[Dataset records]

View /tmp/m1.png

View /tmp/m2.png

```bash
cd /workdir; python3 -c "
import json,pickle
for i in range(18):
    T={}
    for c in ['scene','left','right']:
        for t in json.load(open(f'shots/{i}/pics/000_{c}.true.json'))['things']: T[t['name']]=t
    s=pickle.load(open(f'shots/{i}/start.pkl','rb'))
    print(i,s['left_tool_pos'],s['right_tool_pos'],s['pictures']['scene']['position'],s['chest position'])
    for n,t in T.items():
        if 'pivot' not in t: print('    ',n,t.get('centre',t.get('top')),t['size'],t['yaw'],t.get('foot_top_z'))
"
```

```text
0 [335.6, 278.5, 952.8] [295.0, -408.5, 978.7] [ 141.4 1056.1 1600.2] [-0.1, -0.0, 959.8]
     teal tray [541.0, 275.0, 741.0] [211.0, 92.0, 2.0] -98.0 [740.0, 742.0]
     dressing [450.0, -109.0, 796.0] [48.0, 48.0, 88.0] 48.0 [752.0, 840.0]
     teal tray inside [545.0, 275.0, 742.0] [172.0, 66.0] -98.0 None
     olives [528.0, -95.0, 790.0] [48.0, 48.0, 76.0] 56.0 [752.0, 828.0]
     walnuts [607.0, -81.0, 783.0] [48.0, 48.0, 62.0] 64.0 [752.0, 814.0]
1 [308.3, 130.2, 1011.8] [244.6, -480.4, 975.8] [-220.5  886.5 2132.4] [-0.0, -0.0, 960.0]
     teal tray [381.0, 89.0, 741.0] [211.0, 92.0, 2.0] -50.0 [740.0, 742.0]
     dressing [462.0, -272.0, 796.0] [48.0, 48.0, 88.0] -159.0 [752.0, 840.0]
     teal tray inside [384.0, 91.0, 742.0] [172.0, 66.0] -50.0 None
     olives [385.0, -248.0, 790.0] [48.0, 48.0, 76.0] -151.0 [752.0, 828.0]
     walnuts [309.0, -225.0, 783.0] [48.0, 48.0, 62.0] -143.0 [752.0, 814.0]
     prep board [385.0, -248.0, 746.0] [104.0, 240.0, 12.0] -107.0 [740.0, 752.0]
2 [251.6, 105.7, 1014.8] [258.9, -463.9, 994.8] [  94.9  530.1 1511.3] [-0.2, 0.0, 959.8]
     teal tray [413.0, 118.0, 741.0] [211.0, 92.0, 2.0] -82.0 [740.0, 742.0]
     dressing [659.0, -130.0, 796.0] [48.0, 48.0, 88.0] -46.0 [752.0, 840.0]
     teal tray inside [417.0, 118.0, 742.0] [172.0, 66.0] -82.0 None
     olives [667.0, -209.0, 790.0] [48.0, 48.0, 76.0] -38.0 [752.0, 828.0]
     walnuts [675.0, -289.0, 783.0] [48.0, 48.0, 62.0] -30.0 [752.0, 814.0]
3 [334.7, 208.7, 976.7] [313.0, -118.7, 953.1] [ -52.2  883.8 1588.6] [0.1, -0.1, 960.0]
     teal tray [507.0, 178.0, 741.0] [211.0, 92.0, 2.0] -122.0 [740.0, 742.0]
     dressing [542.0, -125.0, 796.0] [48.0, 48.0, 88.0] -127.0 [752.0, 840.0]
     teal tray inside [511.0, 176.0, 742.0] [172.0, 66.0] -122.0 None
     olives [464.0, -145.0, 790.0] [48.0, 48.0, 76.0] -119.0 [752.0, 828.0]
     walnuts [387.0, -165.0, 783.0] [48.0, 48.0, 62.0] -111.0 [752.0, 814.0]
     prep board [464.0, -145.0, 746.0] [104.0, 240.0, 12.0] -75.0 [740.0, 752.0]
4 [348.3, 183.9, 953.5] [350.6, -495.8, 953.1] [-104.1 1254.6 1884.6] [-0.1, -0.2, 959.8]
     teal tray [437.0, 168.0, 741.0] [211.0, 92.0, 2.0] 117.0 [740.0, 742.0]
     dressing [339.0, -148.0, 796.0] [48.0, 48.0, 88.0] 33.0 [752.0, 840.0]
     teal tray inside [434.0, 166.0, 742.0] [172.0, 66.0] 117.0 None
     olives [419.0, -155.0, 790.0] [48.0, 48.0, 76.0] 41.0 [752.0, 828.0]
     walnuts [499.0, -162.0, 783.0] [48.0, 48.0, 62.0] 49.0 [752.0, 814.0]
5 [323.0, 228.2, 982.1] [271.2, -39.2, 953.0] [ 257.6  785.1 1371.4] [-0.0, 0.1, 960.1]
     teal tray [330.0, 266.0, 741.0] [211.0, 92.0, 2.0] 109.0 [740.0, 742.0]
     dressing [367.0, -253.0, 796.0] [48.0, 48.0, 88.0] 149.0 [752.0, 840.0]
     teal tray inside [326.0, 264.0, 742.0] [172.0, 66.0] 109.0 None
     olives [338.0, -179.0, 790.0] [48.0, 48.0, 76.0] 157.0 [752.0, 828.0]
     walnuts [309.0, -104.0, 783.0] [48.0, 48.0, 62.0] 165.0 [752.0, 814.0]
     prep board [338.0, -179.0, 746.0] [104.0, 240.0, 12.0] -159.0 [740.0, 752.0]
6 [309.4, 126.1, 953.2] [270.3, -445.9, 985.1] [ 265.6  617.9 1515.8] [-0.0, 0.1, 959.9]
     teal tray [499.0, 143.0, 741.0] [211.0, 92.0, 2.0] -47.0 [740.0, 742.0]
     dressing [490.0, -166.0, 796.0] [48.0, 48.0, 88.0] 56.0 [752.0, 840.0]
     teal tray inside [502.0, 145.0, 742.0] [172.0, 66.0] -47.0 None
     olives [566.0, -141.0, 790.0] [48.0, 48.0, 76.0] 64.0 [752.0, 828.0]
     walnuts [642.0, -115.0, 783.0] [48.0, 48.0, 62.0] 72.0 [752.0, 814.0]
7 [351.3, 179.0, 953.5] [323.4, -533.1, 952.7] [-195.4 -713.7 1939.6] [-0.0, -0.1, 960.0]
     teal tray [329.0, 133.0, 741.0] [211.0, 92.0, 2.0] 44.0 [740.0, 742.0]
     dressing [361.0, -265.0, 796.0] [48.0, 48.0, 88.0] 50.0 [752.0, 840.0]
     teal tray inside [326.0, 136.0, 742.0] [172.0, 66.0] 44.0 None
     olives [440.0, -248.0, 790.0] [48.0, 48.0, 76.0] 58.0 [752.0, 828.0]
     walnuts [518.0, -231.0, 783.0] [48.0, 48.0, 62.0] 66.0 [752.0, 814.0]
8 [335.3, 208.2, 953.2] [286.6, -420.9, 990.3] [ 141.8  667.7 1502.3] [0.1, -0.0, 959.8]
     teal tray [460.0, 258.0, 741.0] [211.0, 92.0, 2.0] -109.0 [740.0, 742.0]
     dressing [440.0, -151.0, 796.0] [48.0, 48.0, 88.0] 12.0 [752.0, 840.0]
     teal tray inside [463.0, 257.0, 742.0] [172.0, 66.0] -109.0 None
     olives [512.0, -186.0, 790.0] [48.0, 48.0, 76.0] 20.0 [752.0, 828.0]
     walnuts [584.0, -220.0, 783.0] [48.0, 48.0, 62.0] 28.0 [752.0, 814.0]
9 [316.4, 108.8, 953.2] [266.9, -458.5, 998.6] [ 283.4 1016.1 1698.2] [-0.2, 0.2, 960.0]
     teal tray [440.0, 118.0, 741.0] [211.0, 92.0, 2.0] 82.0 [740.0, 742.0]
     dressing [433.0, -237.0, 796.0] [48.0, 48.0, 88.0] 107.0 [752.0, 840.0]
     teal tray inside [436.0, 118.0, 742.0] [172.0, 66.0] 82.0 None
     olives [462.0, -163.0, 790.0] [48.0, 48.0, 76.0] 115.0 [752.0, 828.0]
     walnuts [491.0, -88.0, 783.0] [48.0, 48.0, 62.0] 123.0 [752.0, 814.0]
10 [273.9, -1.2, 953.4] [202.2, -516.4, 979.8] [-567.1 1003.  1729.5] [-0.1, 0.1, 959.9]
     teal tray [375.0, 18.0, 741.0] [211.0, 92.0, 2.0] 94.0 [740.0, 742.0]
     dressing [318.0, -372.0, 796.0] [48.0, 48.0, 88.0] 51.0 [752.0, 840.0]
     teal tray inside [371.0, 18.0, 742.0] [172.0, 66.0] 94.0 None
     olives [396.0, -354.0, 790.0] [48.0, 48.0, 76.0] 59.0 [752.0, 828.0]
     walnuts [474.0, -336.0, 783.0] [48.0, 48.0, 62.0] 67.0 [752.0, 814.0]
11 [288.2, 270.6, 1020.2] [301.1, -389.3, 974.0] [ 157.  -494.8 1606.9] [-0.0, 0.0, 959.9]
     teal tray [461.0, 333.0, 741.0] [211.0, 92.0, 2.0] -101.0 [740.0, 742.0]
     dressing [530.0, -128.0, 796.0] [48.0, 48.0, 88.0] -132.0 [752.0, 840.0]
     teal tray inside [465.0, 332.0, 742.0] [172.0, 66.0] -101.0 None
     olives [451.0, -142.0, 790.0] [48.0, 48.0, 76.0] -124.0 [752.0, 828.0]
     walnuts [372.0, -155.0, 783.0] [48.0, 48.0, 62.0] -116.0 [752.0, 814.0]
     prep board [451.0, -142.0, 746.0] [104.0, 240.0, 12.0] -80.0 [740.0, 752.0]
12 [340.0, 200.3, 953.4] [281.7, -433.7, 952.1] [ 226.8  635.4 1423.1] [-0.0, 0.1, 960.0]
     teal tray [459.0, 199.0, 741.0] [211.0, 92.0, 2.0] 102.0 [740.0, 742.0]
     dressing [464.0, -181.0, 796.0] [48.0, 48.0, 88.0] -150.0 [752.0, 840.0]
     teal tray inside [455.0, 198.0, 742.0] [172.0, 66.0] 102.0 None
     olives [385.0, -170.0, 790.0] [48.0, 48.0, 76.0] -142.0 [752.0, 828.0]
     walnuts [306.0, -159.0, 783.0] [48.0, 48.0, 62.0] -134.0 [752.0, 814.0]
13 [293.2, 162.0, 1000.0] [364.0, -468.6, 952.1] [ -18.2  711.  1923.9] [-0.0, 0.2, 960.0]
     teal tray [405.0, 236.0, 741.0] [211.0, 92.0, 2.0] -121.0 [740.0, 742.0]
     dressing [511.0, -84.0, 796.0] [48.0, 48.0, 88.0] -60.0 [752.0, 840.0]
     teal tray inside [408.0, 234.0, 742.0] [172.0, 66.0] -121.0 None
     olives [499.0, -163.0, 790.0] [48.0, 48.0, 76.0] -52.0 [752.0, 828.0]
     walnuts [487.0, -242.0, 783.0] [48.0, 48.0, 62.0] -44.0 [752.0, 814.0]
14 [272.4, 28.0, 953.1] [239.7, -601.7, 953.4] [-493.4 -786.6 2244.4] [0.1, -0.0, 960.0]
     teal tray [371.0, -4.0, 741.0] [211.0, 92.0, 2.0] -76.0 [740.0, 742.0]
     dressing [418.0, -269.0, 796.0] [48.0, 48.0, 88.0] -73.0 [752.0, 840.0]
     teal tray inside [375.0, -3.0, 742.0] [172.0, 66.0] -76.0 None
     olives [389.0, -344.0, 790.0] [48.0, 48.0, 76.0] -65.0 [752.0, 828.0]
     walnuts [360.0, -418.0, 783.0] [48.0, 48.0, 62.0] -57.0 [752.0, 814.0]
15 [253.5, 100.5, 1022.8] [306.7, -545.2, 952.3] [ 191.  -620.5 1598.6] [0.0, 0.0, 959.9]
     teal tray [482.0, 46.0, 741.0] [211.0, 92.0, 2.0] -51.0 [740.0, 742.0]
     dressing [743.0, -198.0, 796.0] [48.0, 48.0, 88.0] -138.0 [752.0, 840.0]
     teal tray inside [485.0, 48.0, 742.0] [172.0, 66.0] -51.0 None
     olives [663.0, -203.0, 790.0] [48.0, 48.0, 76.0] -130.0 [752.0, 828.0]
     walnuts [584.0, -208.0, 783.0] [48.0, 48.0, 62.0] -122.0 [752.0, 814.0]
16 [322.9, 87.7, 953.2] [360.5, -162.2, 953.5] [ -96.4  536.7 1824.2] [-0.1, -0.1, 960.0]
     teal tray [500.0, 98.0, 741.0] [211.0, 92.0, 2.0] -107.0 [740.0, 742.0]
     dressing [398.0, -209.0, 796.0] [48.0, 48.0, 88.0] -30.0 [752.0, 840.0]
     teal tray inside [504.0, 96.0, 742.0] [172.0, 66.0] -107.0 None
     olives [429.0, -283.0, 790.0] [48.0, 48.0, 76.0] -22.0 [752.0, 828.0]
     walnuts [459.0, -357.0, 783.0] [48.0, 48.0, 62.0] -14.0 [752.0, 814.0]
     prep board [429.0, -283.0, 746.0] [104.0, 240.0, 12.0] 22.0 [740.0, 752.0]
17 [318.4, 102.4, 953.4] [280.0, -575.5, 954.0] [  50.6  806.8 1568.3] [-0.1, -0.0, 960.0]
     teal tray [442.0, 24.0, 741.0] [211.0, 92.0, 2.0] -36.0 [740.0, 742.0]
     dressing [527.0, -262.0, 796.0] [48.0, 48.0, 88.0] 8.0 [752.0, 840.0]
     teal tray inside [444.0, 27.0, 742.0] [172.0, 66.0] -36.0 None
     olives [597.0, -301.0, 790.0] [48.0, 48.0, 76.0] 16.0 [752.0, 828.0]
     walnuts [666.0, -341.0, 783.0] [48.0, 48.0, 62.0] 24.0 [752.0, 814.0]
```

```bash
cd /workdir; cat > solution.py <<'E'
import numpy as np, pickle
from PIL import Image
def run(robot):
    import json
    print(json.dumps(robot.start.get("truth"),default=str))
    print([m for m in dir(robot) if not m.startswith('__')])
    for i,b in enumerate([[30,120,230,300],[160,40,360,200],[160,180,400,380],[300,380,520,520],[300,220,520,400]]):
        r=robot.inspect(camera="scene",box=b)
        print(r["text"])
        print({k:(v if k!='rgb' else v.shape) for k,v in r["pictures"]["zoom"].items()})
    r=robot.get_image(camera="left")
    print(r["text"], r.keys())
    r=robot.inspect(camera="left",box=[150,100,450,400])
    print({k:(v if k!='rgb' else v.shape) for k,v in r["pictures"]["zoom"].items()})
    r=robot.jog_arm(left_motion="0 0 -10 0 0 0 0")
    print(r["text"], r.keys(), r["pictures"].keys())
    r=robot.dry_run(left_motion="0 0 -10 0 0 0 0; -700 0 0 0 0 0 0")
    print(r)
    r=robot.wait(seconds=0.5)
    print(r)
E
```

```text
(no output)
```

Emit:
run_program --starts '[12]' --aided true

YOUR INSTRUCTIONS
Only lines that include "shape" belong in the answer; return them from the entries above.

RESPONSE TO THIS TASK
        print({k:(v if k!='rgb' else v.shape) for k,v in r["pictures"]["zoom"].items()})
    print({k:(v if k!='rgb' else v.shape) for k,v in r["pictures"]["zoom"].items()})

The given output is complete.